Hasta la llegada del cristianismo, Fenicios, Griegos, Cartaginenses y Romanos dejaron su huella en Llucmajor. El único testimonio de aquellos tiempos es una lápida fragmentada, la cual fue encontrada en la Marina. Esta lápida contiene una sola palabra, a modo de topónimo "Egnatuleia".

Después de varios intentos de conquista, en el año 902, la isla de Mallorca quedó sometida bajo dominio árabe y se siguió una etapa de crecimiento y prosperidad.
Se considera, que Llucmajor existía como alquería árabe y dependía del municipio de Montuïri.

El 31 de diciembre del 1229, la isla de Mallorca fue conquistada por el rey Jaume I, iniciándose otro periodo de prosperidad. Posteriormente, en el año 1300, su hijo Jaume II fundó la villa de Llucmajor.

La decadencia del Reino de Mallorca culminó con el hito más importante de nuestra historia: La Batalla de Llucmajor, que tuvo lugar el 25 de octubre de 1349. En ella, Jaume III, último rey de Mallorca, perdió su vida y además su reino, quedando éste así anexionado al Reino de Aragón.

Cien años más tarde, en 1543, el emperador Carlos V concedió a Llucmajor el real privilegio que otorgaba los derechos de celebrar ferias desde el 29 de septiembre hasta el 18 de octubre así como mercado semanal los miércoles.

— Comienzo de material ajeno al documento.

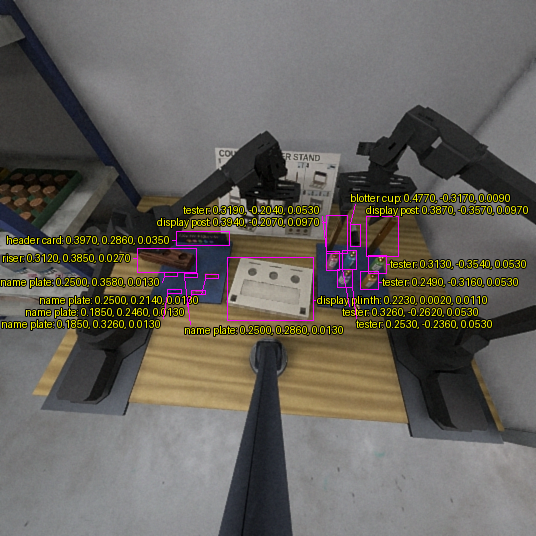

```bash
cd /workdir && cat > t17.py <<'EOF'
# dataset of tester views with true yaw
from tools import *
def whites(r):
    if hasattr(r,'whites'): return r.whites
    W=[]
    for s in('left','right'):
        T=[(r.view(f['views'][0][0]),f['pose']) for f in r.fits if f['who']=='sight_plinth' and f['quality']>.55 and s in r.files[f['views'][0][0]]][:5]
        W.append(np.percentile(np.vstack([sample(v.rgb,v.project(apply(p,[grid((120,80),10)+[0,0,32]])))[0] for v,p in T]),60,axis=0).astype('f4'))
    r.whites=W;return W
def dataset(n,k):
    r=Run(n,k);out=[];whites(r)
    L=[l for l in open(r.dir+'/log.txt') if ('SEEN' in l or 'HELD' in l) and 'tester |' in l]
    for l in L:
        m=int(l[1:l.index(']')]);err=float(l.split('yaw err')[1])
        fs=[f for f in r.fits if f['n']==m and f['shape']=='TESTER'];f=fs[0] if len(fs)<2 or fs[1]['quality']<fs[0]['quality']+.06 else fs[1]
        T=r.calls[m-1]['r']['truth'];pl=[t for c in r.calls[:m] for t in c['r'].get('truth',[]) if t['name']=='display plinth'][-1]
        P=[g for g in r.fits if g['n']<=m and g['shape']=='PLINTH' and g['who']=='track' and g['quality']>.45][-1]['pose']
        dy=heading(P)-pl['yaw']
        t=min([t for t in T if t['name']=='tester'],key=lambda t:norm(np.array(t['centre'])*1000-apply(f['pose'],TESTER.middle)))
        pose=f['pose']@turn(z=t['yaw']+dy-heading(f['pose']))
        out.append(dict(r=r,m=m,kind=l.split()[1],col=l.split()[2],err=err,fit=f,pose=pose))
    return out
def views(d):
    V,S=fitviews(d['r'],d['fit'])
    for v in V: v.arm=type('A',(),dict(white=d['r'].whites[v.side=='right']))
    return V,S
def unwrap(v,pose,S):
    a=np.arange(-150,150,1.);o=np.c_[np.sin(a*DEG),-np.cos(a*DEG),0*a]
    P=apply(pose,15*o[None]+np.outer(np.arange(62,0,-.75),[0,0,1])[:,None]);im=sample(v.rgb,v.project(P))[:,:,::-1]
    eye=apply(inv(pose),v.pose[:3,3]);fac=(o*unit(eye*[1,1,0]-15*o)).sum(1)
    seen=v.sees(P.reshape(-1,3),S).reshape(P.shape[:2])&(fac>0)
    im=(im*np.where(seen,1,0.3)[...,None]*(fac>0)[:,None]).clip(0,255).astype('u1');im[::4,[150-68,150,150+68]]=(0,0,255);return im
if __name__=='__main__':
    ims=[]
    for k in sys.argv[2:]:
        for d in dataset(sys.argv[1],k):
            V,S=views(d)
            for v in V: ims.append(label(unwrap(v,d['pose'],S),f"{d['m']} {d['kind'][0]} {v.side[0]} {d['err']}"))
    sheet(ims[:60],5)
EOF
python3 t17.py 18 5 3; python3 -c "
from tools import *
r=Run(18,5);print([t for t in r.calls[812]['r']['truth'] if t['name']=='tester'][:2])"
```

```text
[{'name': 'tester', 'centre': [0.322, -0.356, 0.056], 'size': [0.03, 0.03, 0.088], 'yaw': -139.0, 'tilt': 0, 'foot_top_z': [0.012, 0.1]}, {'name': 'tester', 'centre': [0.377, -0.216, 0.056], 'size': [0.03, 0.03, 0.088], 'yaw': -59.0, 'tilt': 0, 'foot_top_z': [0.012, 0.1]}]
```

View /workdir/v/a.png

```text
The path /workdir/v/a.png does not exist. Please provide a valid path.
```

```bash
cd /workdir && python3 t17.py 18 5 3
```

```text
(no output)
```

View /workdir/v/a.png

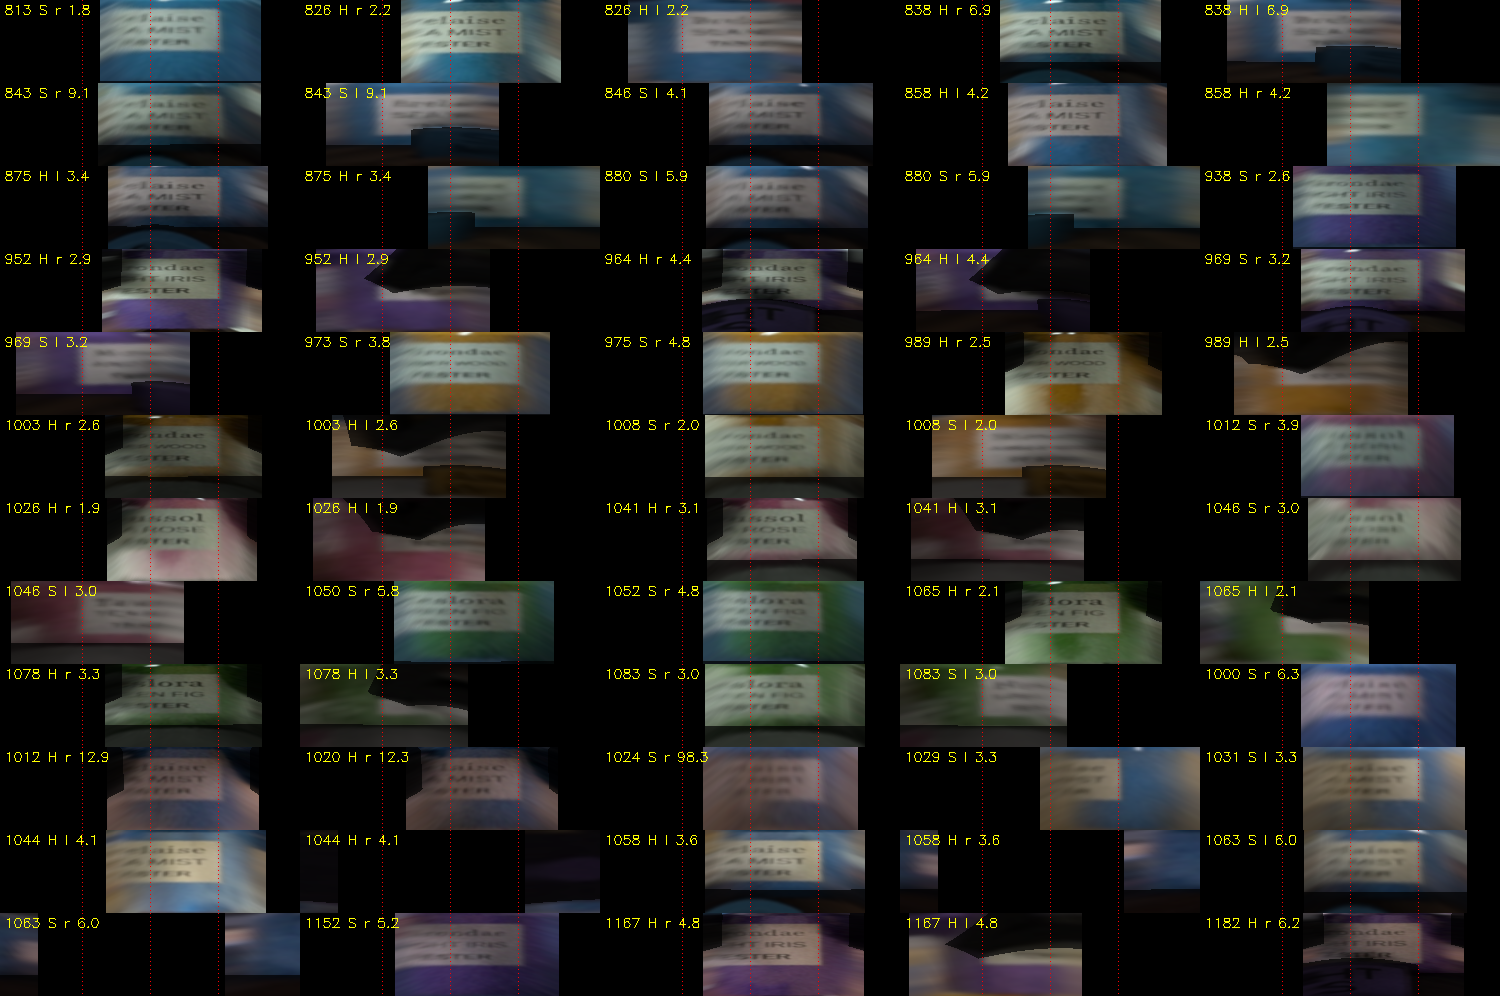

Durante los siglos XIV al XVIII, la costa sur de Mallorca estuvo sometida a la continua amenaza de expediciones corsarias que no permitieron el descanso de los defensores de las costas mallorquinas. Hoy día, las torres de defensa y vigilancia (talaies) de S'Estelella, el Cap Blanc, el Cap Enderrocat y Cala Pi todavía son el testimonio latente de aquellas luchas.

Mediante Real Decreto del 3 de octubre de 1916, el rey Alfonso XIII concedió a Llucmajor el título de ciudad. En el mismo mes, se inauguraron el nuevo mercado municipal y la línea del ferrocarril Palma-Santanyí, con estación en Llucmajor. Igualmente, el 25 de noviembre del 1916, se fundó la primera central eléctrica "El Porvenir", que dio paso al alumbrado público eléctrico en la ciudad.